I wish I still had my teenage bladder, the only that would allow me to sleep until noon. Instead I have the 68-year old version that wakes me up every two hours. It feels like I’m going to explode each time, but then out comes a trickle. Sometime last night my rhyming mind made me think of George Dickel, the whisky that was the star of every pool party. I even had a dream that took me back to those party days when the greeting was usually, “did you bring your Dickel?” I have many stories related to “George,” as told in Post # 26. Although the less-known “George” might have been treated as substandard to popular “Jack,” at that time because they didn’t advertise, we always felt that it was a hidden treasure. In recent years, it has become quite popular in the bars around Portland and on gift lists for men. It’s no surprise to me!
I’m not necessarily a whisky lover, but still have a George Dickel Tennessee Whisky No. 8 coaster on my office desk. It’s a symbol of the friendship that I shared back in the late 1980’s and it makes me smile every day by just looking at it. I can’t remember the last time I ever sipped some Dickel, but then again it’s been years since I’ve gotten together with this group that was part of my advertising career. Most of them are back in Indiana where we worked and played softball together. We’re in touch, but it’s difficult to “Dickel” over the phone. We probably should have buried a bottle to be enjoyed by the last man standing. I remember my dad telling me that he had a similar arrangement with his “Dirty Six,” but I’m certain it wasn’t a bottle of George Dickel.

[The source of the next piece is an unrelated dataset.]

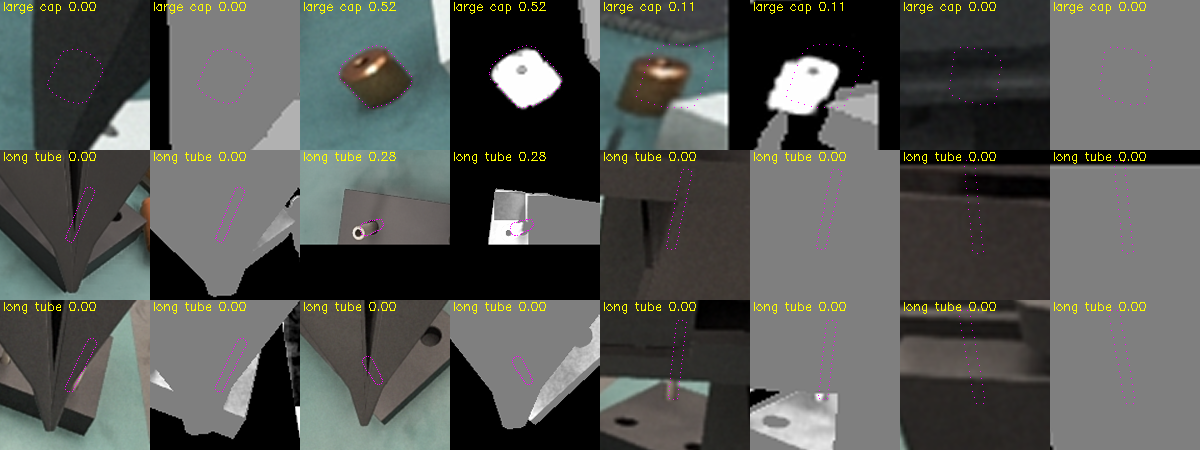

I woke up this morning with memories of Dickel on my mind, as I continue to fight a nasty cold. A hot toddy might be just the thing I need on a gray, rainy day. It would have to be a Dickel Toddy or Hot Dickel, if I had the naming rights. I’ve also got a bottle of Vitamin C Gummies at my side, as my nose continues to steadily drip. I will hopefully get some natural sunshine relief next week in Florida. In the meantime, I continue to make four or five trips to the bathroom each night thanks to my aging, sensitive bladder. Each time I get up in frustration, there’s sadly only a trickle from my Dickel.